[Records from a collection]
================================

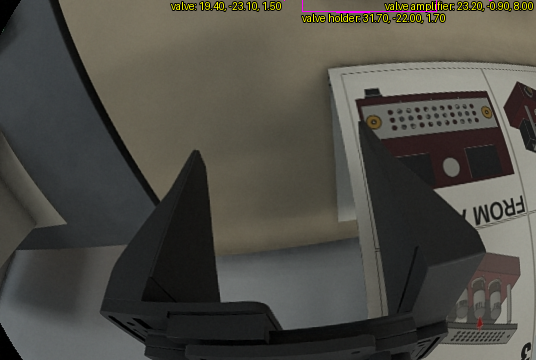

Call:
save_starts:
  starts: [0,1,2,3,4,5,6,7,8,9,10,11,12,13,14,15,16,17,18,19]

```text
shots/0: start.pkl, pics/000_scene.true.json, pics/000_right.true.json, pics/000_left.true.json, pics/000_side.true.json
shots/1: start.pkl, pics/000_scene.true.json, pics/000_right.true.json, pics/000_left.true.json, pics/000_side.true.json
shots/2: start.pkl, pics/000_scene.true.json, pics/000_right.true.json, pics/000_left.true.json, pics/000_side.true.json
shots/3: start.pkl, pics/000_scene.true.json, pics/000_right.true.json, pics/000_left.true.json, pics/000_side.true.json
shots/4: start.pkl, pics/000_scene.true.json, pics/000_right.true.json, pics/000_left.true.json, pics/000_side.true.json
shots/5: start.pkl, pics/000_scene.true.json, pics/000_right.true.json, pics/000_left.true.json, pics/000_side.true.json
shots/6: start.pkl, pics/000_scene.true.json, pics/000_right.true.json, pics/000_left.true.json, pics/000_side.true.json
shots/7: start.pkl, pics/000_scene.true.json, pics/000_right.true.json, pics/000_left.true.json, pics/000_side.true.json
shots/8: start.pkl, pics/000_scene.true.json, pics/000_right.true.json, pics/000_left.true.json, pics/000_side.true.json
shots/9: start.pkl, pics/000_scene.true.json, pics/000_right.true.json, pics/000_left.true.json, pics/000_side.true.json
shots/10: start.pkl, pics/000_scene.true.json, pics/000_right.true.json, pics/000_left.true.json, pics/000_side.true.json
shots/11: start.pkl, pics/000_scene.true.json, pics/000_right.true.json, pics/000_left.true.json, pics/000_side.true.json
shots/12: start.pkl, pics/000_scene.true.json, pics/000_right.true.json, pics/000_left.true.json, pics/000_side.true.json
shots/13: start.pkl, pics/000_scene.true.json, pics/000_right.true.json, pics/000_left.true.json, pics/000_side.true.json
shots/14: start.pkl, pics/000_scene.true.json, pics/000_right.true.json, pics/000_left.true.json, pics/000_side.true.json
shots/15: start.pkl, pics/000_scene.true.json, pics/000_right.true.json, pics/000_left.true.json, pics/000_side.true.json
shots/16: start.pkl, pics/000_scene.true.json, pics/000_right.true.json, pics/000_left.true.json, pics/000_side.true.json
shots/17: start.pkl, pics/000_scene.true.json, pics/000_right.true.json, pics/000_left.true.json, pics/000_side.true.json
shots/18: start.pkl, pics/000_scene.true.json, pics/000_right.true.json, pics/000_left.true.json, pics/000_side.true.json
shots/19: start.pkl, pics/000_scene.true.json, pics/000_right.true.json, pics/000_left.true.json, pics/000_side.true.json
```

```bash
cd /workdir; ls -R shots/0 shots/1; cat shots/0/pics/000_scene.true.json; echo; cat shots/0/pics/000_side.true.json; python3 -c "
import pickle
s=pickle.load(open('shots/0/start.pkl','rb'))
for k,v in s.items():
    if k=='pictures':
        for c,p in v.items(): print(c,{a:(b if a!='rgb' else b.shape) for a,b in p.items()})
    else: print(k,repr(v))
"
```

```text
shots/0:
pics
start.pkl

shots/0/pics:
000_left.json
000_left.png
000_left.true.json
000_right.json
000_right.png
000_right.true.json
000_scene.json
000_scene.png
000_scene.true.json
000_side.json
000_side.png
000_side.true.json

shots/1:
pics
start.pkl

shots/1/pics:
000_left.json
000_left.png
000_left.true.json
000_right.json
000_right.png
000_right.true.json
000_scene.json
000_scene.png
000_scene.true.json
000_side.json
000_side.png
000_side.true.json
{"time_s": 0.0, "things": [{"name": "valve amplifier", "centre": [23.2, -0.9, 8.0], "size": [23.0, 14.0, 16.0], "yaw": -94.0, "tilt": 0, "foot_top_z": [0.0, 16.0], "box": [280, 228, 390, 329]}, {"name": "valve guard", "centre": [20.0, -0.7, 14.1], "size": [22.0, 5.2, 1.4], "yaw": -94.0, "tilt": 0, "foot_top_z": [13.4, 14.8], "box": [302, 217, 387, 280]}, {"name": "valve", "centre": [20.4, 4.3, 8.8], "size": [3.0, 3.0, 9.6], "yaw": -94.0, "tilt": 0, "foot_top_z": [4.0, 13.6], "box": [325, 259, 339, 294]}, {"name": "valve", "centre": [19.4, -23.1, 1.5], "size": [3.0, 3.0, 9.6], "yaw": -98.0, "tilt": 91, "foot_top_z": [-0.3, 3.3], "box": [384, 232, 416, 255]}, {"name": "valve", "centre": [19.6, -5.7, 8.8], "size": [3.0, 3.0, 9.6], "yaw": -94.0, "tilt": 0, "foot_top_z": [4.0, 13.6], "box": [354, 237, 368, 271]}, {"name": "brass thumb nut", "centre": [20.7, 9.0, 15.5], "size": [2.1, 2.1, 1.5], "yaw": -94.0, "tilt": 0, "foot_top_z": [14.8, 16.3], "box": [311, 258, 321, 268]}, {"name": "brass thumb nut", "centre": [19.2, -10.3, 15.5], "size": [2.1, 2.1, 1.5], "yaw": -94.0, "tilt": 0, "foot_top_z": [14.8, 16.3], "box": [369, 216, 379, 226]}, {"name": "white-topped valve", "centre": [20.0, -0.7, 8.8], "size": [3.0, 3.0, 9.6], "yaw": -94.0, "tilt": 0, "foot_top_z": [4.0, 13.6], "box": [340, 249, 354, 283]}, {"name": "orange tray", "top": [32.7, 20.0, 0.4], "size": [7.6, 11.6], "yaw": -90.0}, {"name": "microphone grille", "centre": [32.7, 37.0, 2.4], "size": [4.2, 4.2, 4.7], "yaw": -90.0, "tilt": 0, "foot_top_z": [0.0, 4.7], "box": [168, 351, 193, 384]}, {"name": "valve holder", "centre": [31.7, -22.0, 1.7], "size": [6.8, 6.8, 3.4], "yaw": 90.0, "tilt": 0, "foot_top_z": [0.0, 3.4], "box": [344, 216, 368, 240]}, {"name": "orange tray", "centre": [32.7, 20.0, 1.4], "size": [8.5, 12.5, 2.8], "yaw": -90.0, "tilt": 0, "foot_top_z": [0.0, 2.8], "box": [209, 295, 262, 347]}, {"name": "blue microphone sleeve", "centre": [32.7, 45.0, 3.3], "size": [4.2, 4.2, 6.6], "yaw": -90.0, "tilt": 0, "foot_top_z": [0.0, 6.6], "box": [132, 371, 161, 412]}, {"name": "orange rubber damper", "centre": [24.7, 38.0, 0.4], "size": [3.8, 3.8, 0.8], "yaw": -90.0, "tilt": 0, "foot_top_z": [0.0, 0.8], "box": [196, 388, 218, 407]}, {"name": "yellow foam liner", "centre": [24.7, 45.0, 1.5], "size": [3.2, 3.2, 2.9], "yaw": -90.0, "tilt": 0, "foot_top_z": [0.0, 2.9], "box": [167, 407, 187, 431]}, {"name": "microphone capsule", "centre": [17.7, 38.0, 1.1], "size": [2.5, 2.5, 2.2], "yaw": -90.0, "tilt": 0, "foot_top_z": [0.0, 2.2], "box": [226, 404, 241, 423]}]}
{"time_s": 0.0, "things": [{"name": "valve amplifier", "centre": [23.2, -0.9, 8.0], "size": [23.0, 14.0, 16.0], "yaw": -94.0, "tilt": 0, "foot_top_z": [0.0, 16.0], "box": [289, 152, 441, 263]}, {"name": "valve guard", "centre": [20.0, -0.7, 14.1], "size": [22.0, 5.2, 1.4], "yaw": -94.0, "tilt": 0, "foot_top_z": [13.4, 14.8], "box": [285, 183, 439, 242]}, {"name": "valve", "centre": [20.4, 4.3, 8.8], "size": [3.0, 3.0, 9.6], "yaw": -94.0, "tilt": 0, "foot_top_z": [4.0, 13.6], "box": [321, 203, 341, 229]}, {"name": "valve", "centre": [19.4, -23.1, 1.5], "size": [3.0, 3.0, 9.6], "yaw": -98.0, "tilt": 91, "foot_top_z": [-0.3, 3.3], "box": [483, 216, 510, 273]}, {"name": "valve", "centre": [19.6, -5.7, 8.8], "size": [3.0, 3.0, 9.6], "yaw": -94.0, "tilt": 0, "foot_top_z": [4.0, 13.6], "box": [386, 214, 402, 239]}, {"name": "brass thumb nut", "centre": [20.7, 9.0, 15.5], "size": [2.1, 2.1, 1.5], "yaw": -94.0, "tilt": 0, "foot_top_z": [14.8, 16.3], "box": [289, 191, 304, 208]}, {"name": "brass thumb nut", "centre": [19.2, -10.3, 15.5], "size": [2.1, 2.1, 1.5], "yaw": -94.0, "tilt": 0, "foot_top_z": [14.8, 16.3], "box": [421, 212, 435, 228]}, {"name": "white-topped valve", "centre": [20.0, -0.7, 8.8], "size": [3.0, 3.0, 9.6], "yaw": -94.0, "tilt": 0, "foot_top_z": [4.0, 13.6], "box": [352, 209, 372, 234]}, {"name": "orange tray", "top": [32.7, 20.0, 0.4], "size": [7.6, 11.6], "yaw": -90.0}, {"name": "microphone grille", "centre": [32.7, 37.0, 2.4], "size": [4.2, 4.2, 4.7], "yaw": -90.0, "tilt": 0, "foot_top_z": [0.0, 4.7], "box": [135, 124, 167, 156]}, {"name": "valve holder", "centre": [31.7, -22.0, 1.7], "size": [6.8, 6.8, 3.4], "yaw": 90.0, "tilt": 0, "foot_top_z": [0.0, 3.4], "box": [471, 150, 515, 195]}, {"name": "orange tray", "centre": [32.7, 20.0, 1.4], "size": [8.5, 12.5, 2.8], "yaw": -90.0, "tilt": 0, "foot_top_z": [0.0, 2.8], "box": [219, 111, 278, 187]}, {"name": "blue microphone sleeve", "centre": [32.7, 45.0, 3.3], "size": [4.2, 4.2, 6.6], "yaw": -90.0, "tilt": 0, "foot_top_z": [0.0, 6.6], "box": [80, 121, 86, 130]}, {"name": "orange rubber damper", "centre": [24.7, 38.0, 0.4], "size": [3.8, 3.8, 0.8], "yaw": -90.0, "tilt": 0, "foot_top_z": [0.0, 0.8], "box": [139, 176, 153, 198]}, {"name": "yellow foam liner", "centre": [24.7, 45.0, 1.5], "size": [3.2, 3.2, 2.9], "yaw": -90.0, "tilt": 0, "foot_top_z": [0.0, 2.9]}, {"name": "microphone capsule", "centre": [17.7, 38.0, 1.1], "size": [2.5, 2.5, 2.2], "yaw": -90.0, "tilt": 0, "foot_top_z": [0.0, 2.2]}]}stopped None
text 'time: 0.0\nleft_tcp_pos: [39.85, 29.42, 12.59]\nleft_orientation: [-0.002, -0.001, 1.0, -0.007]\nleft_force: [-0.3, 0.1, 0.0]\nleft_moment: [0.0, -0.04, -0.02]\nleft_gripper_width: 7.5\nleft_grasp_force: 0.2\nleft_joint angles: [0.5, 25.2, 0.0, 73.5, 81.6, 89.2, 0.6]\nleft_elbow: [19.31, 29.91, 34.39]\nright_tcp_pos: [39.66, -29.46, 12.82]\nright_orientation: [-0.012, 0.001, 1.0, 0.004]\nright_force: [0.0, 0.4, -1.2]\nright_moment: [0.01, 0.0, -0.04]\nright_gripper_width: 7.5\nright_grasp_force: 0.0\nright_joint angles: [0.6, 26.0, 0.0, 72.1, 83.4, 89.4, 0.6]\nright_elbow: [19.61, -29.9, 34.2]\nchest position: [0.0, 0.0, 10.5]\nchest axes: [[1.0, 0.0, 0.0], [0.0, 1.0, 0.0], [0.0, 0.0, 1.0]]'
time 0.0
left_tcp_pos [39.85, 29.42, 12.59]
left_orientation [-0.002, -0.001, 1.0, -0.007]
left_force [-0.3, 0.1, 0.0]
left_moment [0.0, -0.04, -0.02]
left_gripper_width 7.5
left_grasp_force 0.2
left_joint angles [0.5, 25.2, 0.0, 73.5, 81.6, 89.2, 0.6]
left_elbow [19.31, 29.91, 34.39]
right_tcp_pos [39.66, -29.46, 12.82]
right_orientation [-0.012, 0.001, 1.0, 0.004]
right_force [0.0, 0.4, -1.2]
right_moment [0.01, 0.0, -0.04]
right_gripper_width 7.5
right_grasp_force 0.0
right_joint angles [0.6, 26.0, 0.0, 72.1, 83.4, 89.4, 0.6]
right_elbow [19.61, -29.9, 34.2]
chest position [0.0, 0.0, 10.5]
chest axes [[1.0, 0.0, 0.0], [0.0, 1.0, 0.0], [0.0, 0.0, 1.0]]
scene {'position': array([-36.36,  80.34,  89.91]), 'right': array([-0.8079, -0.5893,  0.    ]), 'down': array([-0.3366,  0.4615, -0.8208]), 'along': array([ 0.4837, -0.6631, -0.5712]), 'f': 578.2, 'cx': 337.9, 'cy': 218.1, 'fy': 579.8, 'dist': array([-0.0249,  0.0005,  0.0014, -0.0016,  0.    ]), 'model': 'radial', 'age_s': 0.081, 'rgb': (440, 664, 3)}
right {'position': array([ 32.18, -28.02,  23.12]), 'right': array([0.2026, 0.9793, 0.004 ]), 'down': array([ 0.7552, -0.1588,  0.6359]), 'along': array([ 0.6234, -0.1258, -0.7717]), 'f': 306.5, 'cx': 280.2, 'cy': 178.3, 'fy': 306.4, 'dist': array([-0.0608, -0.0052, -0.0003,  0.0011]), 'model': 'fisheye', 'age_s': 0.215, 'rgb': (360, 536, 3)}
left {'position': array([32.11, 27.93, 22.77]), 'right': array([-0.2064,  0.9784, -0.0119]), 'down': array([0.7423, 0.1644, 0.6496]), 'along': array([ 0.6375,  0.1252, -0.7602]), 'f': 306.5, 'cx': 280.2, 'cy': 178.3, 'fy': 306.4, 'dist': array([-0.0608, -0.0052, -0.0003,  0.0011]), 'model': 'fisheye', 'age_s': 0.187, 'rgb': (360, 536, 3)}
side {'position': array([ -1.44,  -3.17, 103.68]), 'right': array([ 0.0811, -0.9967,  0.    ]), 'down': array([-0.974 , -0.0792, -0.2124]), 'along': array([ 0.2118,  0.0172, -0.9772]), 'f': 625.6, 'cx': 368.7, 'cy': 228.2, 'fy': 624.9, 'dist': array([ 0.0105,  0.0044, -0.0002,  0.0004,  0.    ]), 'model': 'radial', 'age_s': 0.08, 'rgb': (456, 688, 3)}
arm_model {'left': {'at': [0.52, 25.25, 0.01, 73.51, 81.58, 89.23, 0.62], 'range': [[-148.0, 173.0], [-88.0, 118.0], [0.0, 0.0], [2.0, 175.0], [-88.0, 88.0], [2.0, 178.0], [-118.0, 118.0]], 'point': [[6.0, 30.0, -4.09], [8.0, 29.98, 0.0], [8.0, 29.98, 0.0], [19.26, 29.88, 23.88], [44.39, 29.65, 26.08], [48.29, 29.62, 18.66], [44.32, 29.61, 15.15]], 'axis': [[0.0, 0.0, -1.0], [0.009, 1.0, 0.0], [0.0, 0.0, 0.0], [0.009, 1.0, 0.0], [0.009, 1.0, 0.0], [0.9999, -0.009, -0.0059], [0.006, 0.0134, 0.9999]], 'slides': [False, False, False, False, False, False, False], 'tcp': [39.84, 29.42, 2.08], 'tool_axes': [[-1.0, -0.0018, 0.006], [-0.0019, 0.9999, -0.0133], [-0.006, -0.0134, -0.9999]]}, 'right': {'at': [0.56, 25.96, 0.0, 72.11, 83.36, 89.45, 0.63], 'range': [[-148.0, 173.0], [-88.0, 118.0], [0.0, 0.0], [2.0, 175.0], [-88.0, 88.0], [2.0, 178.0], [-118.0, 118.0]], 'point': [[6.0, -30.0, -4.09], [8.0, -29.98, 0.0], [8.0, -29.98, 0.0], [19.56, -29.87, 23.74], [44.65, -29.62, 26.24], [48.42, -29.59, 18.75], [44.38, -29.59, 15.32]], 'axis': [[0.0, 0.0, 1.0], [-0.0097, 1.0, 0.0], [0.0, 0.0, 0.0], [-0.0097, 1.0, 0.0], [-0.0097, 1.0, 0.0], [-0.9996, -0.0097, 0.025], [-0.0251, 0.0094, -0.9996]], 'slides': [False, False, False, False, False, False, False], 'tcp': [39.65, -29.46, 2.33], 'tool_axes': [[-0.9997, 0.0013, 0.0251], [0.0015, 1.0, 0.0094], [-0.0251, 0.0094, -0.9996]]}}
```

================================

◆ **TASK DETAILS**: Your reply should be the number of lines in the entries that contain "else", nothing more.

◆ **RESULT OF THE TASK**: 2